La quête de longévité transcende désormais la seule barrière de la clientèle aisée, pour répondre à un besoin de santé publique. «Le système de santé entier doit évoluer pour répondre à l’enjeu du vieillissement de la population. Aujourd’hui, il n’est pas adapté», soutient Benoît Dubuis, coresponsable de projet pour le futur Campus Santé de Meyrin (GE). Pour lui, le secteur suisse de la longévité reste ainsi porteur tant pour les investisseurs privés que pour les autorités publiques. «Le pays dispose d’un très bon réseau d’hôpitaux et d’un écosystème de recherche de premier plan. En Suisse, les secteurs publics et privés ont bien compris l’ampleur du défi et des opportunités qui en découlent.» Parallèlement, le recours à la médecine esthétique s’est démocratisé. Le Dr Thierry Dauvillaire, fondateur de la clinique genevoise ReGeneva, observe cette évolution. «La clinique compte des patients de toute origine sociale. Je n’ai d’ailleurs jamais voulu réserver mes services à une clientèle fortunée.»

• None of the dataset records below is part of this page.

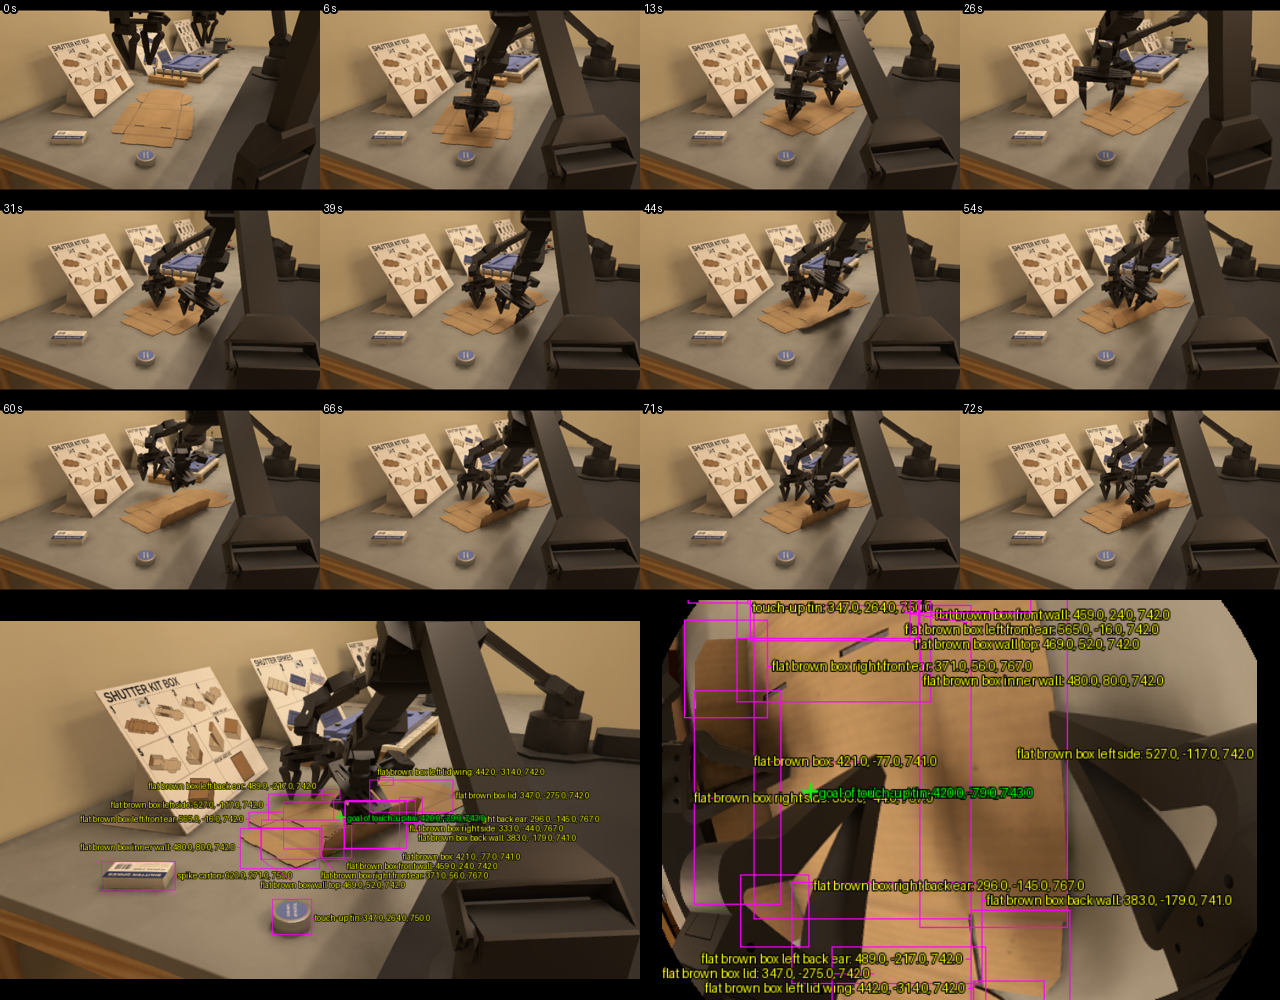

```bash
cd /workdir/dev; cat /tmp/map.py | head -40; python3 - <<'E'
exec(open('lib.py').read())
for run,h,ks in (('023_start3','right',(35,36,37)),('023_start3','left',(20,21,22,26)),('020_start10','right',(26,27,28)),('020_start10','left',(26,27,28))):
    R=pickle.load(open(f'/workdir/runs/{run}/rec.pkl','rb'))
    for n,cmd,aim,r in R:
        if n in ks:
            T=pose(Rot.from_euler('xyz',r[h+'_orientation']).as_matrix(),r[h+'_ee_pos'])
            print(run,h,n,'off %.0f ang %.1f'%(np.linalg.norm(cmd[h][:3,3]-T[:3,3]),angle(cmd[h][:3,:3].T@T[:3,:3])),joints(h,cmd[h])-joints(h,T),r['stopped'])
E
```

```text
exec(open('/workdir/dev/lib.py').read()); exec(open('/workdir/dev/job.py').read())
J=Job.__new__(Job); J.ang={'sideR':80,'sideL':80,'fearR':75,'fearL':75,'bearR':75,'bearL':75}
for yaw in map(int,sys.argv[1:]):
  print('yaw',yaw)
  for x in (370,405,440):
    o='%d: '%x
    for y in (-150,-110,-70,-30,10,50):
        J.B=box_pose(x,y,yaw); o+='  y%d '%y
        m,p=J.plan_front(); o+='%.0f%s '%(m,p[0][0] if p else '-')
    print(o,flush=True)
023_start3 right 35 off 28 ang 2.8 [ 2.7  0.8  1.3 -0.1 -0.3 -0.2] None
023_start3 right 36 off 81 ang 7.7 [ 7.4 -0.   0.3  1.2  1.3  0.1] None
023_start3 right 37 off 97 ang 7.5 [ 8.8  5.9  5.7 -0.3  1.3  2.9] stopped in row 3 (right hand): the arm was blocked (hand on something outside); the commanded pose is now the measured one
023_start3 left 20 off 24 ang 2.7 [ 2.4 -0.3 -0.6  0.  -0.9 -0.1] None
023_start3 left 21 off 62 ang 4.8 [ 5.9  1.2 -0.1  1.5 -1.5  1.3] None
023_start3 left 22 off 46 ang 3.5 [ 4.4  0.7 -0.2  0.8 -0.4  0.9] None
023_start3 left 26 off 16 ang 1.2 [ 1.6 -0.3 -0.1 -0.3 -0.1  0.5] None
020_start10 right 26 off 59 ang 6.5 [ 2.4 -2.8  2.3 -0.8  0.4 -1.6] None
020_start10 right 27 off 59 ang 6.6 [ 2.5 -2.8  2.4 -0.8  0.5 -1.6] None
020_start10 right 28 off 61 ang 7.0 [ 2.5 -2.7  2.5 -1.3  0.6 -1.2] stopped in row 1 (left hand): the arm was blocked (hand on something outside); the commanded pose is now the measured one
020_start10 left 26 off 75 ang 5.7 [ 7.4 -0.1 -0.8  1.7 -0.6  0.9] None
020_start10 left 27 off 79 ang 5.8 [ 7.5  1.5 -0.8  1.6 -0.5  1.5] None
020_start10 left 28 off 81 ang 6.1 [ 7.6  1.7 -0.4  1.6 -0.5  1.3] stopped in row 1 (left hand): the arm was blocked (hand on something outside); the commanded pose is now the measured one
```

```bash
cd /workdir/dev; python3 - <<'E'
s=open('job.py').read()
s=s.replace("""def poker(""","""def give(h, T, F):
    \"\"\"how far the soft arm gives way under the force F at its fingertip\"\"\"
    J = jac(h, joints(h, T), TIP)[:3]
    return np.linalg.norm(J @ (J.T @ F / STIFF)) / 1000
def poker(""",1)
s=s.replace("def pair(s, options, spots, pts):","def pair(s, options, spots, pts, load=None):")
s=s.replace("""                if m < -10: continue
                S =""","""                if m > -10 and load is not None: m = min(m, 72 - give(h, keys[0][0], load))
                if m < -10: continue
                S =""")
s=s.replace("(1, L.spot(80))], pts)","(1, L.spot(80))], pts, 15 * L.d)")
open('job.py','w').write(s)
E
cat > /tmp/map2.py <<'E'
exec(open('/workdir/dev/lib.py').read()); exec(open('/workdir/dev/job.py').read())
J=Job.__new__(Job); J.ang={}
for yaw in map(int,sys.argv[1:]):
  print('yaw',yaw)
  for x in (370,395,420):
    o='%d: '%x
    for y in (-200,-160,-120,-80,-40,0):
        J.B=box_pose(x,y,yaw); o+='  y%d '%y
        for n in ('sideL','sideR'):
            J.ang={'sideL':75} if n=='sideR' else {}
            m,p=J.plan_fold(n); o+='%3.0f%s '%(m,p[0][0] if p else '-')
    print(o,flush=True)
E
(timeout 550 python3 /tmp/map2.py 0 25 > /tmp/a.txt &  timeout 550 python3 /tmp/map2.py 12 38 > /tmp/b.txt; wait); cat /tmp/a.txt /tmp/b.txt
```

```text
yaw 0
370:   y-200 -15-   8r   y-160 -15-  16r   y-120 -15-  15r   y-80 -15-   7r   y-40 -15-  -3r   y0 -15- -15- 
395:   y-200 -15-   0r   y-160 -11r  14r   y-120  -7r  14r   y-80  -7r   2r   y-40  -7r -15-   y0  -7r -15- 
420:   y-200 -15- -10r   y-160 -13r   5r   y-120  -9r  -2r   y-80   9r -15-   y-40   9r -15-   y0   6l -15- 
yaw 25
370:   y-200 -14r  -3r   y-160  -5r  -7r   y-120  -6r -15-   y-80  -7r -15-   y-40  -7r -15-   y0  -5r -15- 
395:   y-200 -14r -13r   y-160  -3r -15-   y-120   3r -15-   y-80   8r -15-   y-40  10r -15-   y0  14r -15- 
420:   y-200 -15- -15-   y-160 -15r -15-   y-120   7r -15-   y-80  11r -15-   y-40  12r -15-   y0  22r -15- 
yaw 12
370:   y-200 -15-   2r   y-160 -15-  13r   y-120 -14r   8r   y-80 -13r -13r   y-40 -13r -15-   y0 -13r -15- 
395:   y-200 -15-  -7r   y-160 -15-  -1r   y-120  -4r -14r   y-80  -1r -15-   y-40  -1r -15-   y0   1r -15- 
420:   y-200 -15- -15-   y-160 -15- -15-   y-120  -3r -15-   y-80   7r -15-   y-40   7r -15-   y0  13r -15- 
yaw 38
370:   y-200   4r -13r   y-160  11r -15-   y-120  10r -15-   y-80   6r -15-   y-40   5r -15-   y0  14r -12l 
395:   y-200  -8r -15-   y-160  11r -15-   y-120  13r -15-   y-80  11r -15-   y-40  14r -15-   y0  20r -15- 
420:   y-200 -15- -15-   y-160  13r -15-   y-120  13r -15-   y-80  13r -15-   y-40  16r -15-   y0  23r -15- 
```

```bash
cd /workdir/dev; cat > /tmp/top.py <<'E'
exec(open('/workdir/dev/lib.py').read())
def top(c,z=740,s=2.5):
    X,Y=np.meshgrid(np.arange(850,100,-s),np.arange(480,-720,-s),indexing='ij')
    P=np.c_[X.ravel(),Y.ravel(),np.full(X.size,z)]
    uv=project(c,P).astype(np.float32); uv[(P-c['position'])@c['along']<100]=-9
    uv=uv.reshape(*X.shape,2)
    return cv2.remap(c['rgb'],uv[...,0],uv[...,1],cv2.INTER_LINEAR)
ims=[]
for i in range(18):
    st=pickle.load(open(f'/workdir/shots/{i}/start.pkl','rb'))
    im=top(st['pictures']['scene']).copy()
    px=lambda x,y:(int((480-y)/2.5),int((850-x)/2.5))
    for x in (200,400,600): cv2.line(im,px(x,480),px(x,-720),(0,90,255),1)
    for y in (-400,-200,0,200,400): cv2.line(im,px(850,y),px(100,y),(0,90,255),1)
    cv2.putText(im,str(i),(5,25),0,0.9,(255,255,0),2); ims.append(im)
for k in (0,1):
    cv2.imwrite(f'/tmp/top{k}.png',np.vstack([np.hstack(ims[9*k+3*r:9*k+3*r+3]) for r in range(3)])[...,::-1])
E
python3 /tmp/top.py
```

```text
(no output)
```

2. Un cadre coopératif et concurrentiel rare
«La Suisse est aux avant-postes de la biotech et de la medtech, note Benoît Dubuis. C’est un lieu de confluence entre médecine, technologie et entrepreneuriat comme il n’en existe que très peu dans le monde.» La collaboration étroite entre hôpitaux, centres universitaires et start-up est un puissant vecteur d’innovation. «Sur le Campus Santé, l’hôpital deviendra un lieu d’expérimentation et de prototypage, capable d’intégrer rapidement les innovations, en misant notamment sur la formation du personnel soignant aux nouveaux outils et aux nouvelles méthodes. A l’avenir, l’institution médicale ne devra plus uniquement soigner, mais aussi prévenir. C’est donc tout un système qu’il faut repenser. Cette transformation ne pourra être réalisée qu’à travers la coopération étroite de tous les acteurs clés.» Pour le Dr Thierry Dauvillaire, le cadre juridique suisse constitue un avantage supplémentaire: «La médecine esthétique est ici considérée comme un acte médical. A ce titre, elle n’est pas soumise à la TVA, comme c’est le cas en France, par exemple.» Anciennement installé à Divonne (F), le praticien souligne que le dynamisme actuel du marché suisse donne lieu à une concurrence féroce. «C’est un défi supplémentaire, mais cela oblige également les cliniques à se distinguer par leur expérience et la qualité de leurs soins.»
3. Ouverture sur le monde
A la Clinique La Prairie, institution de renom située à Montreux, près de 90% de la patientèle vient de l’étranger. A quelques kilomètres, à la Clinique Suisse de Montreux, le Dr Igor Martinek reçoit régulièrement des patients «qui font plusieurs heures d’avion pour suivre leurs soins». Cette affluence mondiale est rendue possible par l’excellente desserte aérienne du pays, renforcée par différents points d’entrée majeurs à Genève, à Zurich ou à Bâle. «La proximité de l’aéroport de Cointrin est un atout décisif pour le futur Campus Santé, dit Benoît Dubuis. C’est un avantage net pour attirer des talents internationaux, qu’il s’agisse de chercheurs, de professionnels de la santé ou de patients.»